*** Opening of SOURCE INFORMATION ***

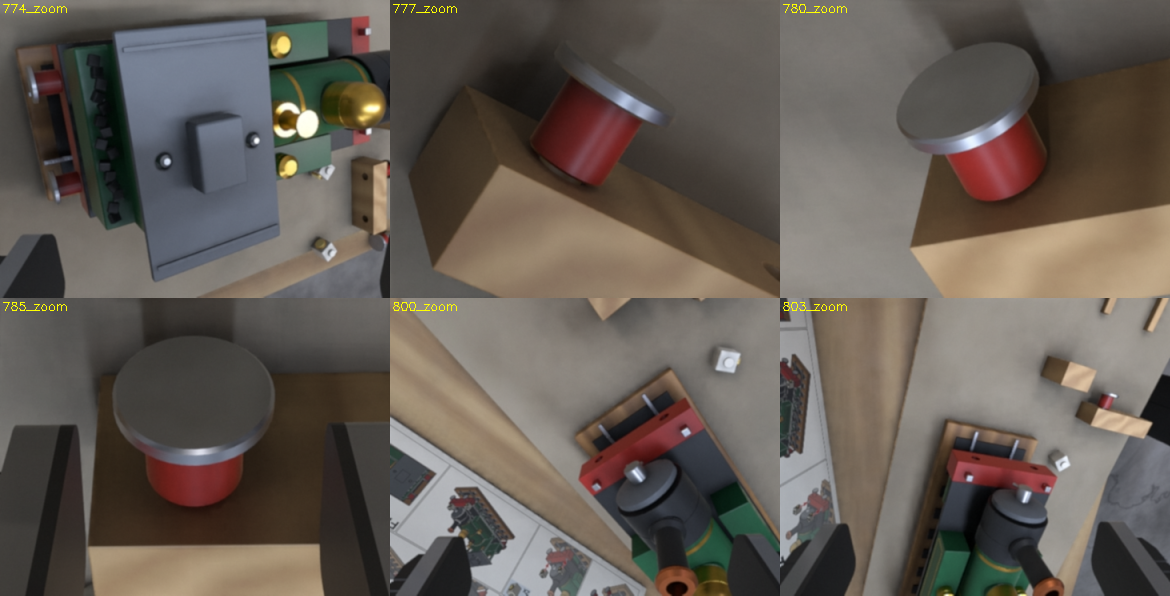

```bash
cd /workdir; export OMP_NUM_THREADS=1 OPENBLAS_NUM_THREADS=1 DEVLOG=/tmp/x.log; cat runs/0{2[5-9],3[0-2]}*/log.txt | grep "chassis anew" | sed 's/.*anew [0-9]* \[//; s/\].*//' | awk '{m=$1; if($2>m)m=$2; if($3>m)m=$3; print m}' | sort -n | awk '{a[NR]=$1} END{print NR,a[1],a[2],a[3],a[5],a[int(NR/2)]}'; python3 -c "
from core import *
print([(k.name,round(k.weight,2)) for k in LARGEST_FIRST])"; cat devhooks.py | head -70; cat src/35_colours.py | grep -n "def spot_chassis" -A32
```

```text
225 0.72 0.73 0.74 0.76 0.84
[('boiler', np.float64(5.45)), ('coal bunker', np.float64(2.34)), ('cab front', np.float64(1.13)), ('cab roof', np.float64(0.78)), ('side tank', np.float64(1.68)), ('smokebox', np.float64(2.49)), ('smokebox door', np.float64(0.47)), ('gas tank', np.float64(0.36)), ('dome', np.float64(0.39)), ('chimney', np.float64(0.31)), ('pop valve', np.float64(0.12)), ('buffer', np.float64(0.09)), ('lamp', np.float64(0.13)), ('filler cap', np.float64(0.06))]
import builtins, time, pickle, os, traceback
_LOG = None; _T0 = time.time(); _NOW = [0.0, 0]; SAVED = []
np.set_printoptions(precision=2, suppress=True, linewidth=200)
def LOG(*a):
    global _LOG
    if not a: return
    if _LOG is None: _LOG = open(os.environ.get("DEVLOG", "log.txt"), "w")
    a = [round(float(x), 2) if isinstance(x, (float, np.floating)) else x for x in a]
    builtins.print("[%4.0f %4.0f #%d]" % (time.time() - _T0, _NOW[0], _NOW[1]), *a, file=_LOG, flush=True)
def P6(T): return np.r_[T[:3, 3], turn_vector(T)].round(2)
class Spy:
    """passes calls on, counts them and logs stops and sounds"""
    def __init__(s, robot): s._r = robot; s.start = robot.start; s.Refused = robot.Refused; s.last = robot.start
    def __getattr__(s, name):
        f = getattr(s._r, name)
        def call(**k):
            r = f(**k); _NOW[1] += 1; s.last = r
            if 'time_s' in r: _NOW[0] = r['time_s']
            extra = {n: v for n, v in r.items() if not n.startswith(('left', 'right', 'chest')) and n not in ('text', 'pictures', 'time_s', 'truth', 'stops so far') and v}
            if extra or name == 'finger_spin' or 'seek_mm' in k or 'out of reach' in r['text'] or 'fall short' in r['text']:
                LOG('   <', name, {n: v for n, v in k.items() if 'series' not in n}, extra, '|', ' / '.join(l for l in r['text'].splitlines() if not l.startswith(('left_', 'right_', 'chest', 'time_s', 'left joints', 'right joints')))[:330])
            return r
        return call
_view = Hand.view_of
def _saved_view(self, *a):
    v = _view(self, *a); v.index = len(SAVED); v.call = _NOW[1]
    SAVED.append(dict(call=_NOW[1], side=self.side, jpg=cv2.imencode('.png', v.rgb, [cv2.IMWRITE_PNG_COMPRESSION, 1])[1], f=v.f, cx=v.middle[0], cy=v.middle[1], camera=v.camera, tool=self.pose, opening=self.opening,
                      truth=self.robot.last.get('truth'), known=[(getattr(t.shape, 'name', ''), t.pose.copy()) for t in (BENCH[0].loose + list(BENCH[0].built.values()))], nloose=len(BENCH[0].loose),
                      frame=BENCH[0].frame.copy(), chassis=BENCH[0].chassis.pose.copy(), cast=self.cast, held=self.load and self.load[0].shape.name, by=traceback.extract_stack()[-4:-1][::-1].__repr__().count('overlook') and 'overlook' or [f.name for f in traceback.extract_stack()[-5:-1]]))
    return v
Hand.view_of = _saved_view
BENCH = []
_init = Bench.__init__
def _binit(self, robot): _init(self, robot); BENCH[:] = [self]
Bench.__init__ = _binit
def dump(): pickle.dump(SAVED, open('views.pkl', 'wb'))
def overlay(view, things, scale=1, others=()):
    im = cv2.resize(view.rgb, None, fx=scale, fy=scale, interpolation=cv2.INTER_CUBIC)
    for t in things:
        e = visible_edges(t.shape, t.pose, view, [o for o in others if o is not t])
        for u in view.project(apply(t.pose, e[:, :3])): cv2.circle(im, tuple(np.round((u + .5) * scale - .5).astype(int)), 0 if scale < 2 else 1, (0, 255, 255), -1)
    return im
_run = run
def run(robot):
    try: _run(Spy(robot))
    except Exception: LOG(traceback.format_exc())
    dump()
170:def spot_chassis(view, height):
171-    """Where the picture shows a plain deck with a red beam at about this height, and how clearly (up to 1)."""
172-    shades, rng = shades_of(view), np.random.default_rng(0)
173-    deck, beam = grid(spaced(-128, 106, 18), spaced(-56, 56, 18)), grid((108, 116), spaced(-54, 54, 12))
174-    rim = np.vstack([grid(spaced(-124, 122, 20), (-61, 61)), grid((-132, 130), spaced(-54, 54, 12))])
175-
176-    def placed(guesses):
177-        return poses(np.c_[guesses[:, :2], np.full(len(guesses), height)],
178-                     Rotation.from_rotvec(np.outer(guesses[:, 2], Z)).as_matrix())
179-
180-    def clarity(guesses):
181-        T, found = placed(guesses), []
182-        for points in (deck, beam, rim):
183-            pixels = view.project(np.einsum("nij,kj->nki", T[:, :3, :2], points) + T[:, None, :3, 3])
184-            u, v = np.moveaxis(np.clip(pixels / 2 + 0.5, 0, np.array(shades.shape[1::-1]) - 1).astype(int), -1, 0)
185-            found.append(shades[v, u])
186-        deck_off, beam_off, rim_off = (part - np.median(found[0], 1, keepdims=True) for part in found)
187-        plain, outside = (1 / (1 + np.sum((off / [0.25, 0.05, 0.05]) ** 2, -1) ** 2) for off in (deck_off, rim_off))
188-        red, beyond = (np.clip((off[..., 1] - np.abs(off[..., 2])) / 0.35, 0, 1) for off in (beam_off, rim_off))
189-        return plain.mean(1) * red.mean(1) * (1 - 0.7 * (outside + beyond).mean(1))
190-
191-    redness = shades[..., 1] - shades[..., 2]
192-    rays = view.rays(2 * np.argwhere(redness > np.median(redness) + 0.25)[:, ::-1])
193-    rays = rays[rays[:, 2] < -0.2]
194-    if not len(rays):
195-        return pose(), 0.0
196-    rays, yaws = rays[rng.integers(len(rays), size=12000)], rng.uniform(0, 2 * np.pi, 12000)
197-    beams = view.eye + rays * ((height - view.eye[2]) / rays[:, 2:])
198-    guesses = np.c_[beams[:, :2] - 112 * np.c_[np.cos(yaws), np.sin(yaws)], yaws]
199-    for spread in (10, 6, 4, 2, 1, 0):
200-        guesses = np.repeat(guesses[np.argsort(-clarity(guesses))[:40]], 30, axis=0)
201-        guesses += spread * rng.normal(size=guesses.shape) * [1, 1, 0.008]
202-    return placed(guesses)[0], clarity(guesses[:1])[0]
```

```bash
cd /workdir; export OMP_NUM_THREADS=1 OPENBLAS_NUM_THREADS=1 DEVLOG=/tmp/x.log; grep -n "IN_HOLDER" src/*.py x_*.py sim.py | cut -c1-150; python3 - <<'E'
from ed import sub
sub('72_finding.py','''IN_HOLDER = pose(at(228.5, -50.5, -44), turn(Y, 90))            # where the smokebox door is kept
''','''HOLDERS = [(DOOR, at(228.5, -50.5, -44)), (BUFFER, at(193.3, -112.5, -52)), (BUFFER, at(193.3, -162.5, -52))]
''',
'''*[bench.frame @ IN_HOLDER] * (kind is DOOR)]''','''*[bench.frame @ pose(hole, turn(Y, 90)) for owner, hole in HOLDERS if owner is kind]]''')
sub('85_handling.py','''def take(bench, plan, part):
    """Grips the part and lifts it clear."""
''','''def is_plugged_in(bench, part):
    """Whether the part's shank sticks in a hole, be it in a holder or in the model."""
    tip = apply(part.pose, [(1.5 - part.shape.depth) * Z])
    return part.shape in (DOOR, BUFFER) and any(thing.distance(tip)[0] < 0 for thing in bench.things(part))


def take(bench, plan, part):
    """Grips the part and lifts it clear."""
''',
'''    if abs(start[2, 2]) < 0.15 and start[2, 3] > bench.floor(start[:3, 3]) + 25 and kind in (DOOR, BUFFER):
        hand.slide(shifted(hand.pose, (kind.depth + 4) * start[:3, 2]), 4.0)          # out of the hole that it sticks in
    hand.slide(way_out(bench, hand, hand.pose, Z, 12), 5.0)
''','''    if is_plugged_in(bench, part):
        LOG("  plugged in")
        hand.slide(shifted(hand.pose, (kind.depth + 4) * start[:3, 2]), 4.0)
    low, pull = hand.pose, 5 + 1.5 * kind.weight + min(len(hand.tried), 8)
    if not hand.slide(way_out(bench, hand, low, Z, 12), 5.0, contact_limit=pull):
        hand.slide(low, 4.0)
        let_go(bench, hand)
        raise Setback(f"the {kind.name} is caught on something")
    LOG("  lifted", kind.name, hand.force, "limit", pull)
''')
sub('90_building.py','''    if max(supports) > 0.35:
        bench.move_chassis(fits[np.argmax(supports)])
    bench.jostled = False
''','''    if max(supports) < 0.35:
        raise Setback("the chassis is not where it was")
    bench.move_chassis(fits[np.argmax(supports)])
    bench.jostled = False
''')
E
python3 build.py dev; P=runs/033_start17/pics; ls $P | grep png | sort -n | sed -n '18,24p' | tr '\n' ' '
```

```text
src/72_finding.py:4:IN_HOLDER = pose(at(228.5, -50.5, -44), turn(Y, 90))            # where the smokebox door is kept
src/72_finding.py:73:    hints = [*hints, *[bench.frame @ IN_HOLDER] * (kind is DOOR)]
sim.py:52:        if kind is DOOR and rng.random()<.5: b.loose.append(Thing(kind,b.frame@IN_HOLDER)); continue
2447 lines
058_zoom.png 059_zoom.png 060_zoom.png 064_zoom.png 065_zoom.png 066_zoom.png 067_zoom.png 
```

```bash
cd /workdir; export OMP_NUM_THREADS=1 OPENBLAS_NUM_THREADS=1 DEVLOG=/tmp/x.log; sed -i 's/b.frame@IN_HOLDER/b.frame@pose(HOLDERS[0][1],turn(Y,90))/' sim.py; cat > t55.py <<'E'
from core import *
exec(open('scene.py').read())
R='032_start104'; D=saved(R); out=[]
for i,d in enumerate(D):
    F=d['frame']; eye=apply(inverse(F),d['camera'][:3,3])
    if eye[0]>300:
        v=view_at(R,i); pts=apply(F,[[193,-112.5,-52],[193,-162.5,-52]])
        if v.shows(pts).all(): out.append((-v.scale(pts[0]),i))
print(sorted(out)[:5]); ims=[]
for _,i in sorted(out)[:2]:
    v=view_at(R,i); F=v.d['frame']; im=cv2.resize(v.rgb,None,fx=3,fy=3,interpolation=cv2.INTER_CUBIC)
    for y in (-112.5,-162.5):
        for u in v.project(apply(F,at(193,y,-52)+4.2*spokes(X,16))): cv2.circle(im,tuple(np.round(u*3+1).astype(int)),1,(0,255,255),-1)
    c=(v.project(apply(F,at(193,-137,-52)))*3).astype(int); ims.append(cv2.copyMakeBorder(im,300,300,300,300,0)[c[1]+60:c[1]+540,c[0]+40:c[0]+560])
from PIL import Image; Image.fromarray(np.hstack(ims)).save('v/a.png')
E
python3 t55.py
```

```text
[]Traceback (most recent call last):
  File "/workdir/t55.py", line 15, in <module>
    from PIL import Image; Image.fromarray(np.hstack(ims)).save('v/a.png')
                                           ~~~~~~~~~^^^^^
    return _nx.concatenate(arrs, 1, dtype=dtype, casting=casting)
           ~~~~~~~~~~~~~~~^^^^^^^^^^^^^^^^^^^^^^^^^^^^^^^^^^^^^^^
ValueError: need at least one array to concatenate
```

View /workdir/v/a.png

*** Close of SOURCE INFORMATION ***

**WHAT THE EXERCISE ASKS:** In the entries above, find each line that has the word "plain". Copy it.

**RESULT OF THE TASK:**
171-    """Where the picture shows a plain deck with a red beam at about this height, and how clearly (up to 1)."""
187-        plain, outside = (1 / (1 + np.sum((off / [0.25, 0.05, 0.05]) ** 2, -1) ** 2) for off in (deck_off, rim_off))
189-        return plain.mean(1) * red.mean(1) * (1 - 0.7 * (outside + beyond).mean(1))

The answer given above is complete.